Almost everything I talk about comes from one of three complementary perspectives: The Hero’s Journey, the martial arts, and the Soulmate process.   They cover about everything in life.  The following thought relates to nurturing love .

 

We had a host of excellent answers about dealing with a devastating betrayal.  Most of them had to do with anger, fear, connecting with friends, allowing time to heal.  One of my own personal suggestions had to do with actual survival and financial issues connected to the breakup: that this person sit quietly for an entire day with a pad of paper and work out how they would survive if the worst happened.  Once you know you can survive the worst, SURVIVAL fear is no longer part of the mix.
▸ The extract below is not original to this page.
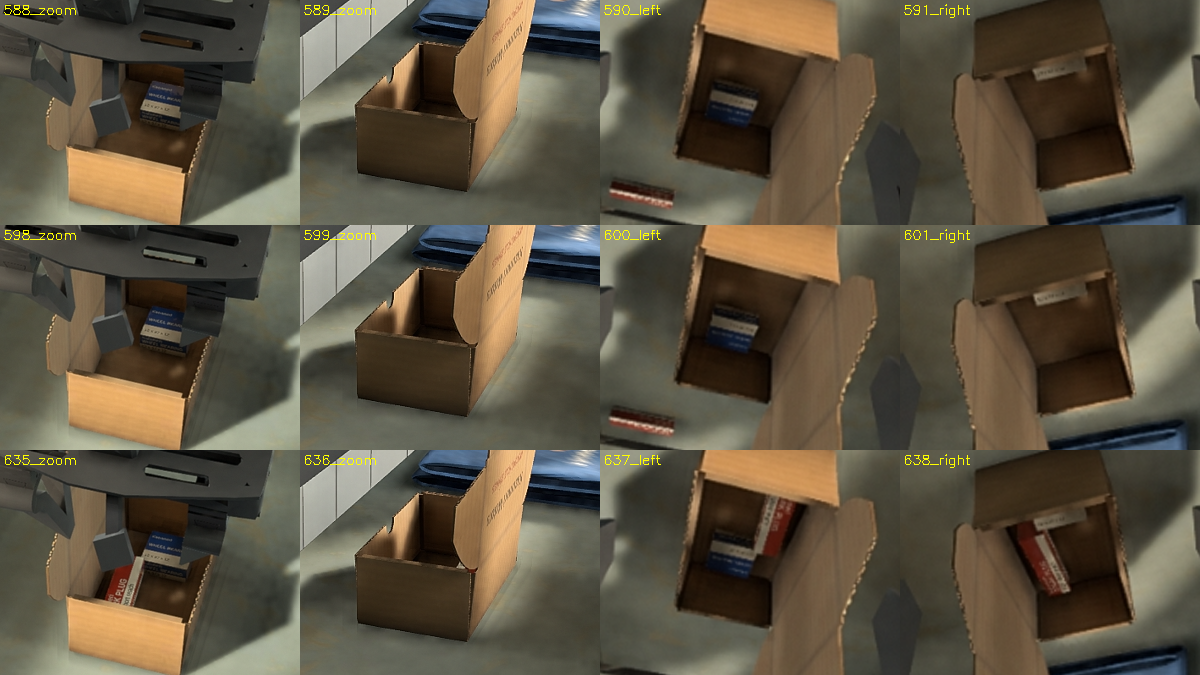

There are still other fears: loneliness is major.  If you KNEW the love of your life, the best lover you’ve ever had and the greatest adventure of all time was right around the corner, that betrayal wouldn’t hurt as badly, would it?

 

I remember many years ago, having dinner with a friend who was having an affair with another woman at the table.  His wife (call her Madge)  was forced to make polite conversation.  It was awk-ward.   Madge excused herself to go to the bathroom, and another lady at the table encountered her there.

 

Later, she told me that Madge  had been staring trance-like  into the mirror.   I asked what my friend thought Madge had been thinking.  I wanted a woman’s perspective.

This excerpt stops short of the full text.